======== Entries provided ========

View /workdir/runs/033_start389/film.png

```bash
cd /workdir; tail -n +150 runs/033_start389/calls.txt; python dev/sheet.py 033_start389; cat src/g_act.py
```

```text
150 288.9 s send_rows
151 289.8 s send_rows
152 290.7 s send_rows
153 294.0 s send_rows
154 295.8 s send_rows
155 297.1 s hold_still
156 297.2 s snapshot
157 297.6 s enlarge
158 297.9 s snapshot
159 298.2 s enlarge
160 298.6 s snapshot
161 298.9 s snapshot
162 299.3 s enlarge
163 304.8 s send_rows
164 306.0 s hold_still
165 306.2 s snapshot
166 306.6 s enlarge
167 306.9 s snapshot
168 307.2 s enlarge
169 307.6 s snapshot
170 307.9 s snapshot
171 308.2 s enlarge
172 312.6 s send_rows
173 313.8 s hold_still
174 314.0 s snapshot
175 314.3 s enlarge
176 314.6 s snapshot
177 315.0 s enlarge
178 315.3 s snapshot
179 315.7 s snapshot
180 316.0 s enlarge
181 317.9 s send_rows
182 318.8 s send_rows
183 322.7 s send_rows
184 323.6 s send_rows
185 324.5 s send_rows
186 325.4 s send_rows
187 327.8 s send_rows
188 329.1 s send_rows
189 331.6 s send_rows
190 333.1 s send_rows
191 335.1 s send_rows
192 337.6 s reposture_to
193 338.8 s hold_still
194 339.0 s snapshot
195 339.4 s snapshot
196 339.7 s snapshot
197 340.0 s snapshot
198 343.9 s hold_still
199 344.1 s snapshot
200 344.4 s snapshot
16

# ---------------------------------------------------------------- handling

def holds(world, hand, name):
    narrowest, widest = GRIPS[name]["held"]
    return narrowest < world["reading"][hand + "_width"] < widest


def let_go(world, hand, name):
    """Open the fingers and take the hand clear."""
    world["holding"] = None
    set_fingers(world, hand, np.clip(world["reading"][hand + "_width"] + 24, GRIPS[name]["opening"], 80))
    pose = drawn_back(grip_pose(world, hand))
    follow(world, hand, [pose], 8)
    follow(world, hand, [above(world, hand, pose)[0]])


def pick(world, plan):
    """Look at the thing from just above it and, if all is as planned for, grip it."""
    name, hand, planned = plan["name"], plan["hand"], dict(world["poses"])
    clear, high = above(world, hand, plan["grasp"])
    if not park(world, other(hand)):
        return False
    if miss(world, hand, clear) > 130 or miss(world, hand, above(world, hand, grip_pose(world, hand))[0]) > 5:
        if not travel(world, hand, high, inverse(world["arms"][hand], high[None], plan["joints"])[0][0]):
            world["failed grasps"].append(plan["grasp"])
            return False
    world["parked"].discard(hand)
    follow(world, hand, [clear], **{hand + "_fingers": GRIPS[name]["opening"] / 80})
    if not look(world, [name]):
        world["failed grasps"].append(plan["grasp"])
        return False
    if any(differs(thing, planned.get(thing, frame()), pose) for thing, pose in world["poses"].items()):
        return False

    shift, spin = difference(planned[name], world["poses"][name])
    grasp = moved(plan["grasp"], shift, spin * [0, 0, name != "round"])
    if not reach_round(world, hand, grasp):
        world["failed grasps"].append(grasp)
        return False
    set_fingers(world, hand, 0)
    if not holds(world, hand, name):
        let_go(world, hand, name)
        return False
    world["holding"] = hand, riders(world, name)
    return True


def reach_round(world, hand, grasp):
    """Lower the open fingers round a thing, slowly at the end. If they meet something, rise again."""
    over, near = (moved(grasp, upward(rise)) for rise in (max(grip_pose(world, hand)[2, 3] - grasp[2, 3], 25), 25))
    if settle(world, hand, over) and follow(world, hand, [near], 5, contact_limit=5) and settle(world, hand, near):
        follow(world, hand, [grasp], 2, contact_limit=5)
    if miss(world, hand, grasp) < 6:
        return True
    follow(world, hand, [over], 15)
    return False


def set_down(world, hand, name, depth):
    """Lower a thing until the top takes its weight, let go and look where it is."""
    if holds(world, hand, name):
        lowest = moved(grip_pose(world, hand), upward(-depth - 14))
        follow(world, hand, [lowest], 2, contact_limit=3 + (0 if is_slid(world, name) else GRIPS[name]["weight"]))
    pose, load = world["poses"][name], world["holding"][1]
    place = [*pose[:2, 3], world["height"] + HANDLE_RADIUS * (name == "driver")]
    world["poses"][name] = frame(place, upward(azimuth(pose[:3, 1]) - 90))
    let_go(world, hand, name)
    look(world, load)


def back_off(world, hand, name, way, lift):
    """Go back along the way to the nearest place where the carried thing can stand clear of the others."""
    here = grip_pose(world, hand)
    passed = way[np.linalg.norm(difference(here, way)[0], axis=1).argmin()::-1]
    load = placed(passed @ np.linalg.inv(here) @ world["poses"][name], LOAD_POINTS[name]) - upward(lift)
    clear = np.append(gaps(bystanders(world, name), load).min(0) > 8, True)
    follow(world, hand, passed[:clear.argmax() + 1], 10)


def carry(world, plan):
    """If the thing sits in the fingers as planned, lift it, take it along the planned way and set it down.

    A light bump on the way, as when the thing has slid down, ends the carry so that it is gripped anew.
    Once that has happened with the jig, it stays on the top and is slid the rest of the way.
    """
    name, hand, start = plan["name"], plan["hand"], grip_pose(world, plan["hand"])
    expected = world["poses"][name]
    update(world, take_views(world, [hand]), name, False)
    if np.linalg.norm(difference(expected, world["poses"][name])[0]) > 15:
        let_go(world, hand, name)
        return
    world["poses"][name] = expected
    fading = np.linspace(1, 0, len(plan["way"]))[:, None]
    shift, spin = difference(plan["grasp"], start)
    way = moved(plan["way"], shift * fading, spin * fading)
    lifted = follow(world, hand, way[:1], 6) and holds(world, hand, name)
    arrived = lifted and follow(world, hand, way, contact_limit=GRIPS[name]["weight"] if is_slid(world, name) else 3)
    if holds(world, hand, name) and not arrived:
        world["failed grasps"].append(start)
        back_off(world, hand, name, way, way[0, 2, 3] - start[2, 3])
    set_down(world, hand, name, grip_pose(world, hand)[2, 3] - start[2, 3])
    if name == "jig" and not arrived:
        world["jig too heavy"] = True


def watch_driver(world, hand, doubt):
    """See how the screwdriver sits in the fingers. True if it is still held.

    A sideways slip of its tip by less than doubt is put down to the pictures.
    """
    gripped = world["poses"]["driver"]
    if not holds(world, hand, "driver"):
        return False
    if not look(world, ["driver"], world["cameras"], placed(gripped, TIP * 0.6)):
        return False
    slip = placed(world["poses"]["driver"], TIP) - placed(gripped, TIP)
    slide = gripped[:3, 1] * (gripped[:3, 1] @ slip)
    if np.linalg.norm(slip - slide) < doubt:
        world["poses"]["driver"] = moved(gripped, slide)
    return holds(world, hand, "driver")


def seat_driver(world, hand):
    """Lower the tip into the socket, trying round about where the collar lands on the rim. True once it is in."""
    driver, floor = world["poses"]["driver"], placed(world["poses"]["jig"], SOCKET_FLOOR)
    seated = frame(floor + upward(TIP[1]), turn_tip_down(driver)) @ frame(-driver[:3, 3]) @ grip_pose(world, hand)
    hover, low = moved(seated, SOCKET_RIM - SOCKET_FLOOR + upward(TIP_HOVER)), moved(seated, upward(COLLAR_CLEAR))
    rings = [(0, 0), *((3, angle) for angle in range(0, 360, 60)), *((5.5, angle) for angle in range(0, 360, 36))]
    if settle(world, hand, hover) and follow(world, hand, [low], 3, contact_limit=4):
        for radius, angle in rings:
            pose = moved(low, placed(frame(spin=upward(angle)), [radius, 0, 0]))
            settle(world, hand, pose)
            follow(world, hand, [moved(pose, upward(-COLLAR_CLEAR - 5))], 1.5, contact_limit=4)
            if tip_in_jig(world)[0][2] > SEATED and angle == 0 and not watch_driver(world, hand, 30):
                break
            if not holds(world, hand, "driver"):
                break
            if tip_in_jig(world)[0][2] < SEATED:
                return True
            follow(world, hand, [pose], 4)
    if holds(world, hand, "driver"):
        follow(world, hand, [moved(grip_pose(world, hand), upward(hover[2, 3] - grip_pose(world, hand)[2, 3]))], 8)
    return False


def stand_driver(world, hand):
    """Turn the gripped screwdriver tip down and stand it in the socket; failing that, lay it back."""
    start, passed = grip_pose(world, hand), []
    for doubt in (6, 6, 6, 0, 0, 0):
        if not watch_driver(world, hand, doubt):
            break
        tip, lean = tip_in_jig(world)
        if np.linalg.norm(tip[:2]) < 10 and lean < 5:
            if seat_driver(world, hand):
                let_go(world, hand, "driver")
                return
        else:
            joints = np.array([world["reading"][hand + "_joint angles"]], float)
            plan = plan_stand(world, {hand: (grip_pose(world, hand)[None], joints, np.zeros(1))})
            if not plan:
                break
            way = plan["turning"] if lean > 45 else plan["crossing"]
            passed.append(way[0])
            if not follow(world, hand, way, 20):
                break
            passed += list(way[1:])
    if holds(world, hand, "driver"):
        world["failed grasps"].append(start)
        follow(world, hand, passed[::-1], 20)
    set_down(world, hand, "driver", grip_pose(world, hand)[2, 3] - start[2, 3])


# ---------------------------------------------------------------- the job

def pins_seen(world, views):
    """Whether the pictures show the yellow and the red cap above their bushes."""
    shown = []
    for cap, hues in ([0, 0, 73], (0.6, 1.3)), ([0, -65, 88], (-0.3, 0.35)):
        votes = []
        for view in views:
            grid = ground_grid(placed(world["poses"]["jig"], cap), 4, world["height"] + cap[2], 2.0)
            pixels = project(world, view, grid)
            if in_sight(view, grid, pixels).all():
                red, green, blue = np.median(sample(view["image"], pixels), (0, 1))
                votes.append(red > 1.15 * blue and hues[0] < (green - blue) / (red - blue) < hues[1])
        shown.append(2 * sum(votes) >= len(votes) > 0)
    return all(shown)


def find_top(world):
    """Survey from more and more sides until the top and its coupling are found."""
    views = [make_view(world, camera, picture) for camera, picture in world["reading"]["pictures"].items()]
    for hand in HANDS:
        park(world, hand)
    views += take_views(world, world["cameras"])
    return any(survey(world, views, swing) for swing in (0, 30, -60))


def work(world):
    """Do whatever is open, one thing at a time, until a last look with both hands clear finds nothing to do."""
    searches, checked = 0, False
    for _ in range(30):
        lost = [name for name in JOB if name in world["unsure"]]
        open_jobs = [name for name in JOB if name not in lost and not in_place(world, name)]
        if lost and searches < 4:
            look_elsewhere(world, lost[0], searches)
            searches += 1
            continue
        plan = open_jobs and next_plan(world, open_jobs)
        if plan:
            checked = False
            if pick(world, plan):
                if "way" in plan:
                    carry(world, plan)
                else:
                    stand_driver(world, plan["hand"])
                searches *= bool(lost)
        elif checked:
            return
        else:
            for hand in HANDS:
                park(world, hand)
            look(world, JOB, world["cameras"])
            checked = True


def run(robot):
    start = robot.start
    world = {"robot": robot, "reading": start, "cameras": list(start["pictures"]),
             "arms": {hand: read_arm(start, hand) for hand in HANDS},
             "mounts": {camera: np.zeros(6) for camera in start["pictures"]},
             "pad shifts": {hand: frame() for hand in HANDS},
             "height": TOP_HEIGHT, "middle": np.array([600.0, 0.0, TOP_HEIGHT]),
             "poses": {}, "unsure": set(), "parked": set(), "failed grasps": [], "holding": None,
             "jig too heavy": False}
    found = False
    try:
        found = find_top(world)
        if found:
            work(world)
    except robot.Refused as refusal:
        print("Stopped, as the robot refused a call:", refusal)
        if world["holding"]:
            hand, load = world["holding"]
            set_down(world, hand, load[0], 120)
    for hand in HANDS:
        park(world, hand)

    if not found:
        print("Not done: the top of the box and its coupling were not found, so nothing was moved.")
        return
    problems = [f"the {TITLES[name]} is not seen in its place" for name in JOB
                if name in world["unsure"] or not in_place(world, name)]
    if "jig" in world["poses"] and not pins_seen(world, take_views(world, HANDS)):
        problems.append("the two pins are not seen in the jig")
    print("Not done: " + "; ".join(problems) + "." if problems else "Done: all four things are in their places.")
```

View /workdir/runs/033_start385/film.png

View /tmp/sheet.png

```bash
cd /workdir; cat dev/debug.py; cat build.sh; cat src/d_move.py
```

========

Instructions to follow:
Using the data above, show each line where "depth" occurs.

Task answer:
def set_down(world, hand, name, depth):
        lowest = moved(grip_pose(world, hand), upward(-depth - 14))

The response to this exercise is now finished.